Sen. Kyrsten Sinema, I-Ariz., has been hit with a complaint alleging that she illegally used a huge cache of campaign funds over the course of three years to fund lavish trips across the U.S. and to Europe.
The complaint, filed by PAC Change for Arizona 2024 on Thursday, says that Sinema "committed serious violations" of federal campaign finance laws by spending over $180,000 on luxury items like hotels, flights, meals at Michelin-starred restaurants and winery visits between 2019 and 2022. These trips include at least 17 marathons that appear to have been funded with campaign or public funds.
These trips, to cities where she ran marathons in the U.S. and to international locales like Paris, London and Barcelona — among other expenditures — "appear to serve no legitimate campaign purpose," according to the complaint. Rather, the PAC says that she has been funding her luxurious lifestyle through money from special interests, to the detriment of her own constituents.
The group is also known as Replace Sinema and was formed in 2021 to defeat Sinema in the 2024 election. It called for the Federal Election Commission (FEC) to launch a probe into Sinema to root out potential abuses.

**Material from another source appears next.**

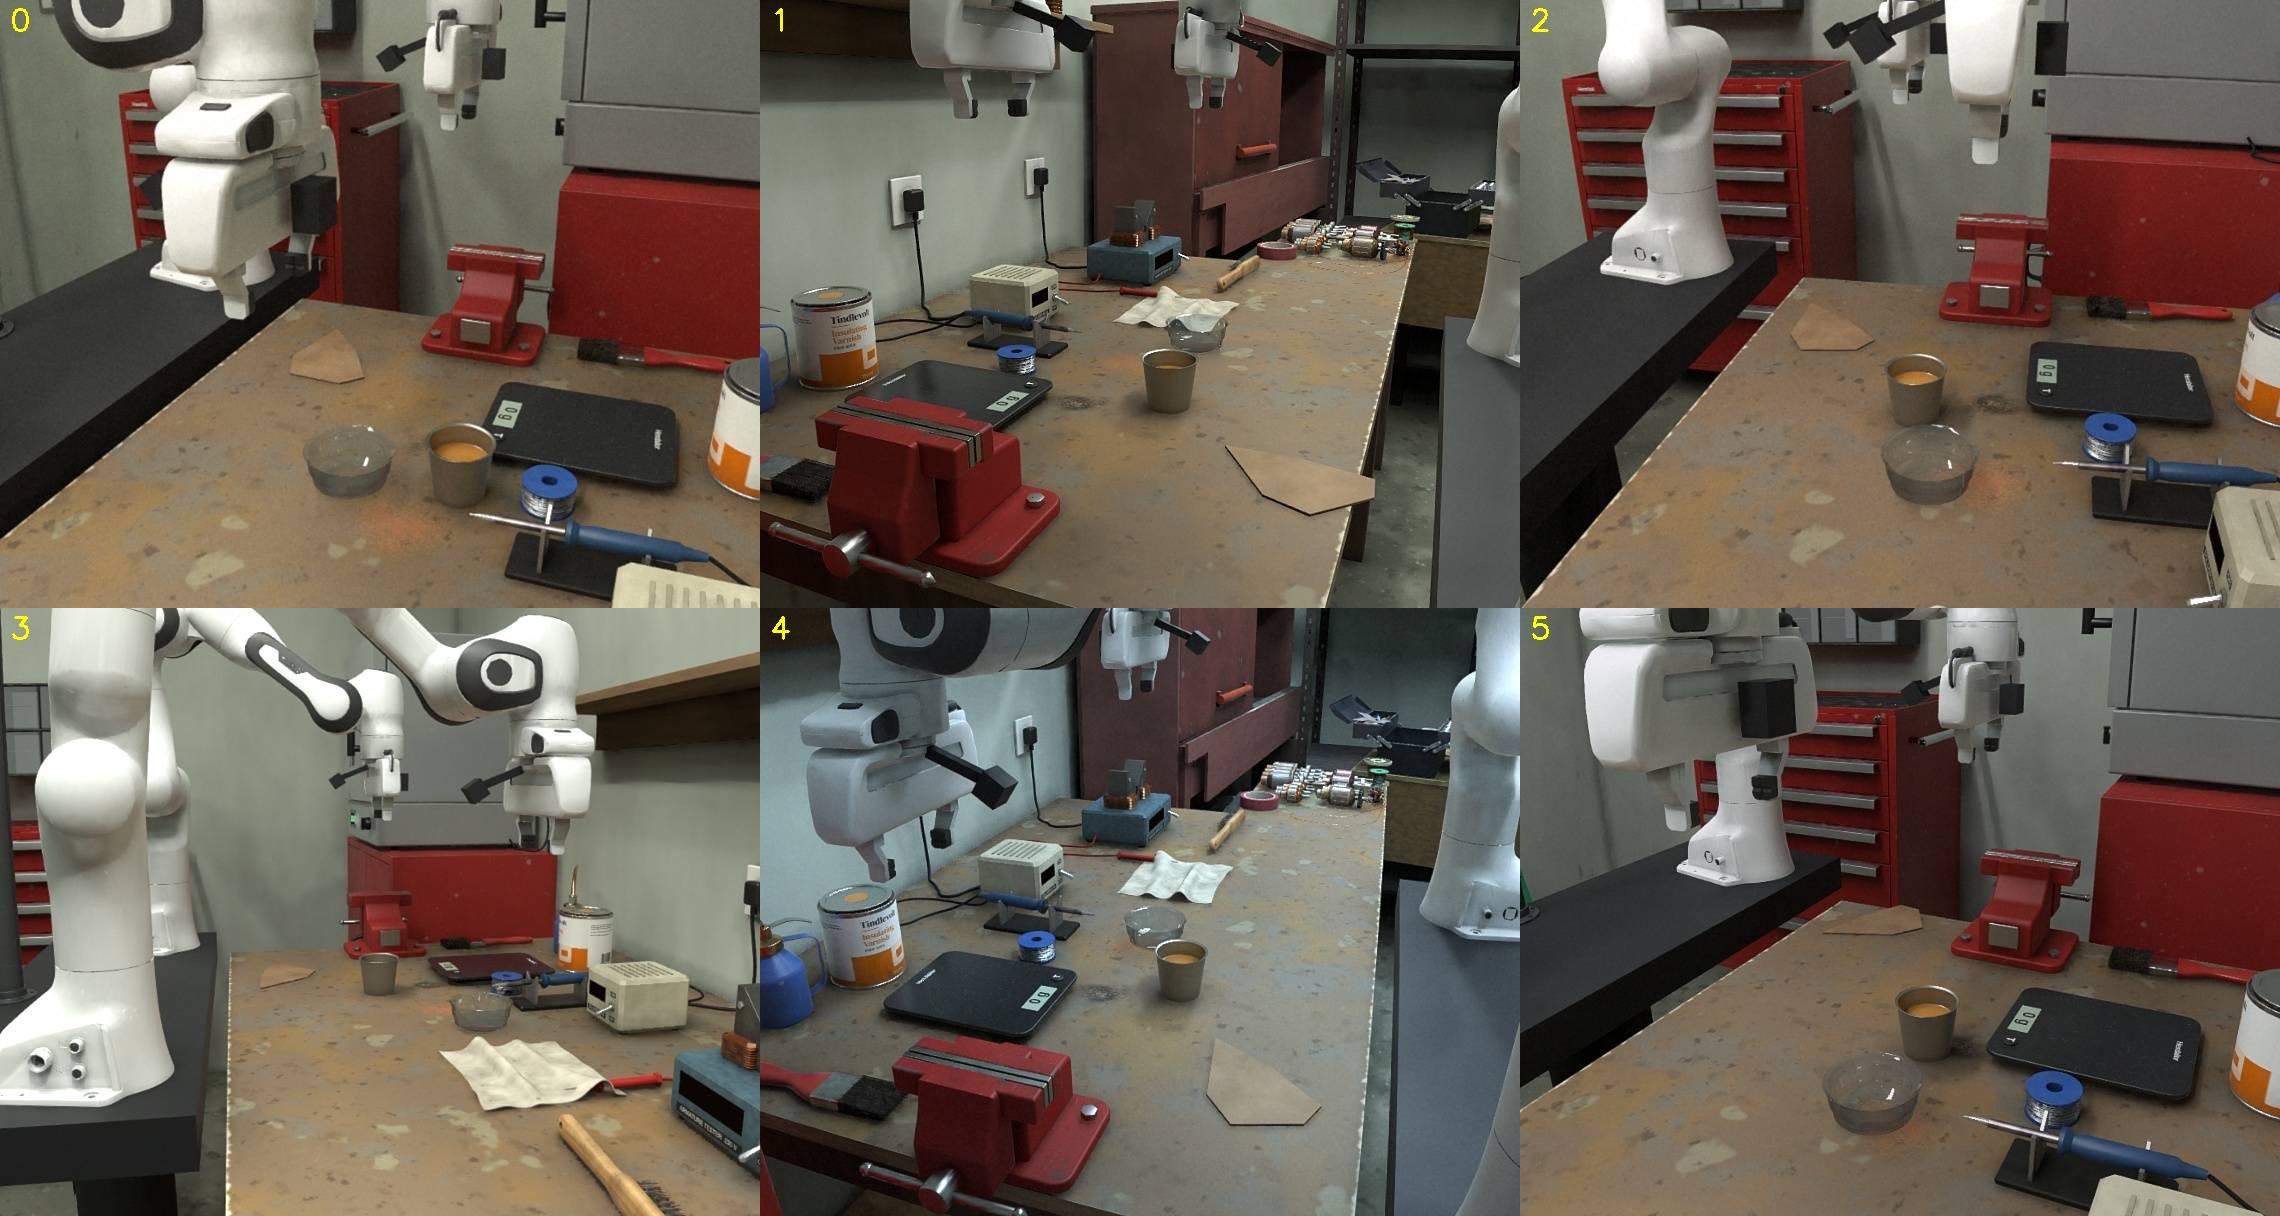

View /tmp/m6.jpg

"While Sinema is on international trips or running marathons or pursuing her high-end wine hobby — each of which has been subsidized by campaign donors — Arizona families are struggling with an increased cost of living and a housing crisis partially fueled by the very same private equity firms that donate to Senator Sinema's campaigns," Change for Arizona 2024 wrote in the complaint.
Sinema spokesperson Hannah Hurley called the complaint a "political attack" and claimed that Sinema is focused on issues like addressing the so-called "border crisis."
The filling comes after an article in the Daily Beast last week unveiled Sinema's seeming habit of spending thousands of dollars on trips to run in marathons, staying at luxury hotels and resorts — and then pairing those trips with fundraising events in attempts to make the spending a legitimate campaign expense.
In April 2022, for instance, Sinema collected $16,000 from Massachusetts-based donors — the same month that the campaign spent nearly $8,500 on expenses at a Ritz-Carlton hotel and Sinema posted a photo seemingly in the hotel celebrating her completion of the Boston Marathon, according to the Daily Beast.
Campaign finance experts told the publication that these expenses may technically be within the letter of the law, but are pushing the limits of what could be considered legal.
"Tacking some personal activities on to a fundraising trip is generally going to be fine," Brendan Fischer, deputy executive director of watchdog group Documented, said to the Daily Beast. "But this appears to be the inverse — tacking fundraisers on to personal trips to justify the use of campaign funds to cover the costs."
The complaint alleges that, because Sinema appeared to have taken advantage of a seeming loophole in campaign finance laws, her activities warrant investigation. On the Boston trip, the group says that the senator "scheduled and took the trip primarily for the purpose of attending and participating in the Boston Marathon," and it is unlikely that the trip was primarily for fundraising "given the physical demands of running in a marathon." The complaint says that there are at least five other similar potential violations from the senator.
"To be clear: attaching incidental campaign meetings to a trip that was scheduled for the primary purpose of carrying out a personal hobby does not transform the entire trip into a legitimate campaign activity," the complaint says.
Meanwhile, the complaint details multiple trips to Europe that Sinema appeared to have taken for personal reasons. Since 2021, it says, she has spent more than $20,000 in campaign funds on trips abroad, including a shopping trip to Paris in which she stayed at a luxury hotel. "Travel to Paris, Barcelona, and London is not an integral part of running for reelection to the United States Senate," the complaint states.
It's unclear if the FEC will act on the complaint. The agency is currently in a partisan deadlock and is consistently ineffective, as former FEC commissioners have said.